1.866 The illusion that we can compare world-versions from outside all of them is the Matrix fallacy: the idea that we could stand outside the beam of experience and test our world like a simulation.

1.867 But we are always already in the light. ‘In the world’ as Heidegger put it, to make a contrast with Descartes’ radical doubt, which imagined it could put us outside experience and understand and justify experience as from no point in it. Therefore, we must judge from within the world of experience, not from an imaginary (illusory) point outside of it.

 

1.87 The contrast between part and whole is unavoidable.

1.871 Our condition is like reading one scene in a vast novel or gazing at a corner of a large painting.

1.872 We grasp the local details – texture, tone, plot – but we cannot see the whole.

1.873 Yet we cannot stop trying to imagine the whole: What is the meaning of it all? What kind of story are we in?

1.874 Beliefs about Being – about what ultimately is – condition how we interpret even the smallest moments.

1.875 These beliefs are not testable like scientific hypotheses, yet they are not arbitrary. They are disclosed in how the world strikes us, shakes us, steadies us.

1.876 Some experiences call us beyond the local, temporal. Moments of joy, grief, awe, love, and moral clarity seem to speak with the voice of the whole.

1.877 They do not prove a worldview, but they reveal something that resists reduction.

1.878 In such moments, we sense that Being is not absurd – or if it is, that even absurdity has weight.

1.879 To trust that these experiences disclose more, not less, of reality is not naïve; it is a form of faithfulness to what is most real in experience.

1.88 In this light, philosophy becomes not an escape from experience into abstract certainty, but a deepening of wonder (or horror) from within it.

1.9 Therefore, a world-version cannot be justified by appeal to a decisive “fact of the matter.”

1.91 The facts are always interpreted within a worldview; they do not impose one.

1.92 A worldview can only be justified in the sense that it makes sense of experience — not in the abstract, but in life.

1.93 This making-sense is personal, but not private — it is shaped by history, culture, conversation, and reflection.

1.94 But in the end, no worldview can be meaningfully adopted without individual recognition — it must make sense to me, not just to others.

1.95 Yet this does not reduce truth to subjectivity or relativity.

1.96 That something must make sense to me does not mean it is about me. It means only that the light must reach my eyes, that sense must dawn in my own experience.

1.961 This is like hearing a fugue: I may not grasp its structure in the way Bach did, and Bach’s grasp of the fugue is superior to mine. But if it never makes sense to me at all, it remains a beautiful mystery, i.e., not yet truth for me. The way Bach understood it must make sense to me but if it doesn’t or can’t, it does not follow that my understanding is as good as Bach’s. The same logic applies to world-versions.

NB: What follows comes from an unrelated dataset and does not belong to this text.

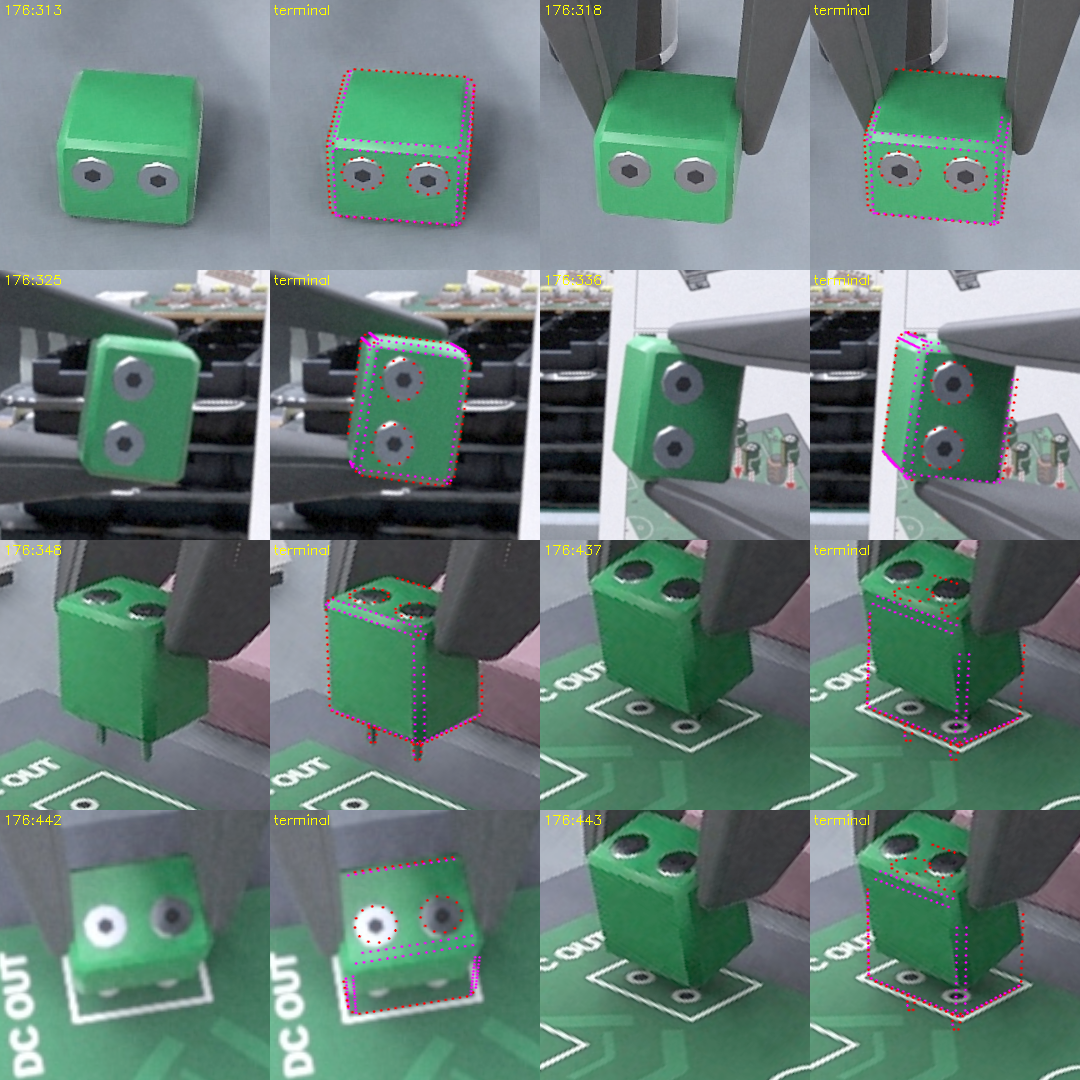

1.962 The fugue (world-version) is not mine to invent. Its beauty (or lack thereof) is there whether I see it or not. But I must see it for it to transform me, or move me.

1.963   Being also discloses itself not by force; it discloses itself to me by it fittingness, i.e., by how it resonates with my mind and life.

 

1.97 Teaching a worldview is not like teaching geometry.

1.971 I can teach what Kant believed, or what relativity predicts, as propositional content.

1.972 But I cannot hand over my vision of the world. The student must live into it. (Anthropologists doing fieldwork live with the people they want to understand, learn their language and history, so that they can understand them from the inside. They live into the culture.)

1.973 To grasp a world-version is not just to know its claims, but to see the world through it, to apply it to experience or rather allow experience to be illuminated (or darkened – e.g. the culture of the SS) by it.

1.974 The role of the teacher is to point, not to impose; to open the window, not to substitute the view. There is no factual correctness at stake here.